A recent article in Radio World jumped out at me for a couple of reasons – it resonated with something I’ve been saying to PDs for years, and it was written by a former colleague and friend, Mark Lapidus.
The premise of “Are You Speaking In A Local Voice?” is that programmers need to get out of their radio stations on a periodic basis, stay home, and do nothing but listen to their own craftwork for a day.
Steve Goldstein preaches “Catch the flu” in his “Brilliant At the Basics” primer. You don’t need to tell the staff what you’re doing or where you’re going. Just stay home, stash the music and commercial logs in your backpack, grab a legal pad, put on a pot of coffee, and just listen to your radio station.

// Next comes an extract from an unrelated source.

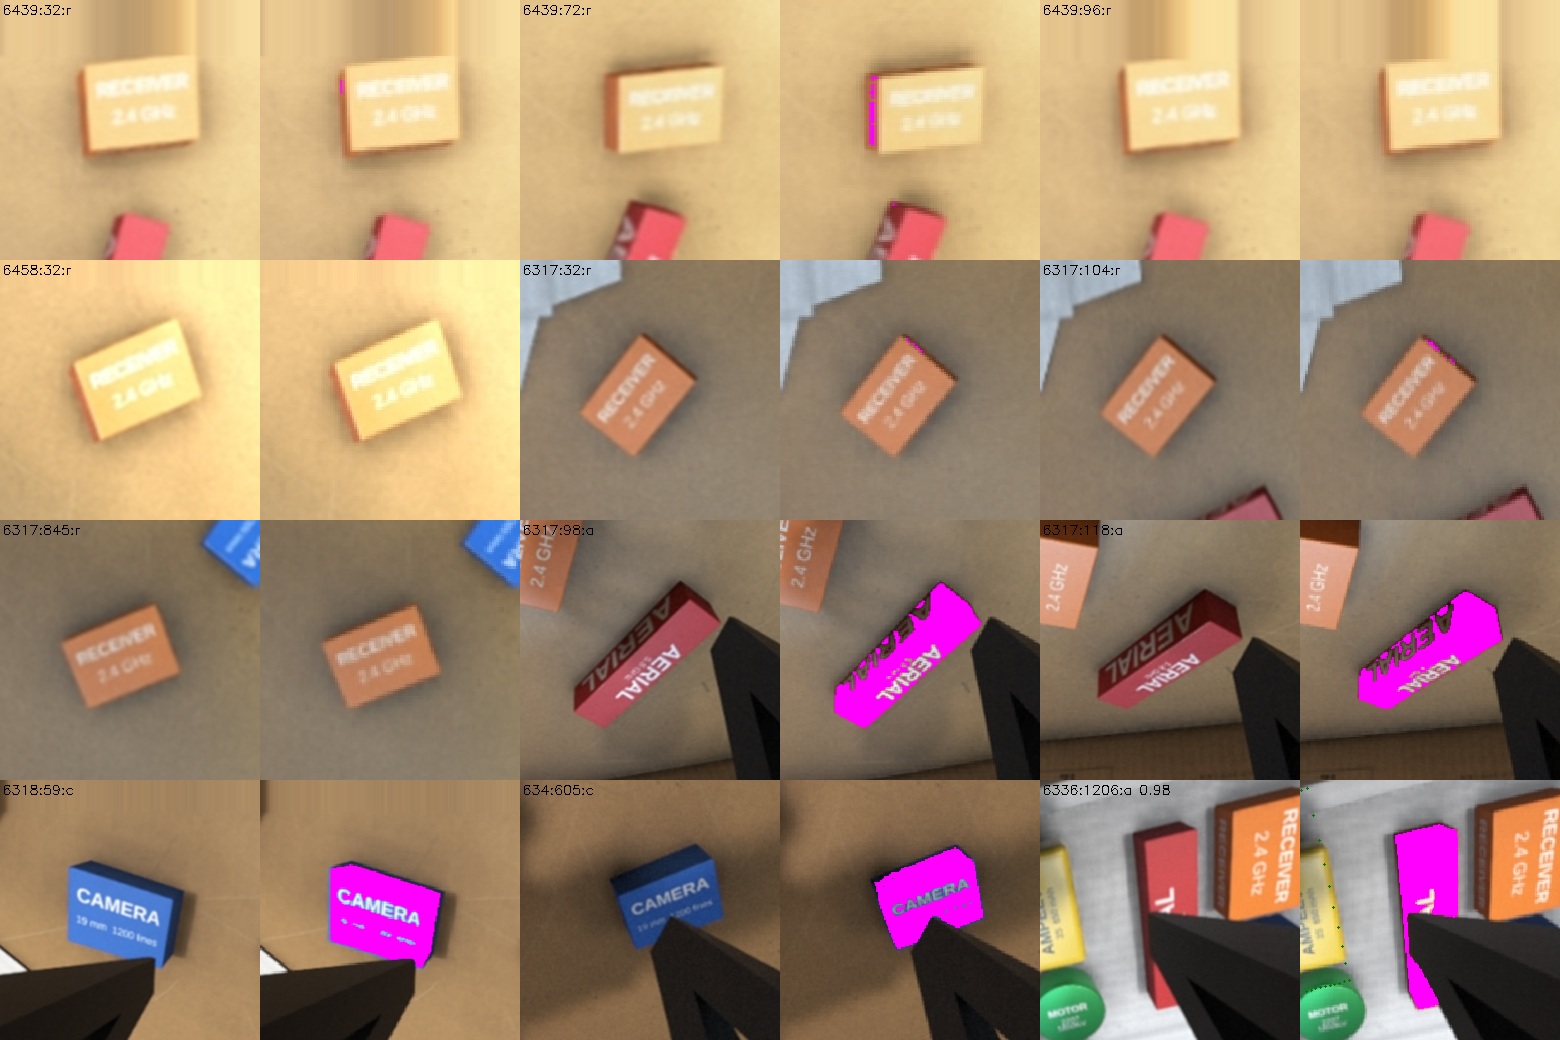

I guarantee you that you’ll fill up several pages with “to-do’s” that you just can’t hear when you’re running around the station, multi-tasking your life away.
This is even more crucial in today’s environment where most PDs are performing double and triple duties, overseeing more than one station, hosting or voicetracking shows, and attending one meeting after another.
I remember as a PD back in the days when you simply oversaw just one brand that it was still difficult to spend quality time listening to your station. Middays were especially tough because those hours are typically filled with meetings. Yet in the PPM environment, this daypart is perhaps the most important block of hours of them all. It deserves your time, attention, thought, strategy, and creativity.
As Mark points out in his column, there’s a lot to hear throughout a day-long monitor – positioning, production, messaging, and local content/references. I would add that another productive activity would be to spend at least half of this listening time on your stream – a typically neglected platform despite its potential ability to “out-cume” the terrestrial signal. Listen to those commercials breaks, and count the number of times the stream simply disappears. What kind of listening experience are you creating for loyal consumers tuning you in on computers and mobile devices?
Mark recommends a quarterly monitor, and that strikes me as a good interval. He concludes with the statement that “To be a great program director, you’ve got to be a great listener.”
That’s one of the functions that makes for a good consultant, too. The time necessary to just listen, coupled with knowing how to address problems are the formulas for creating a successful brand.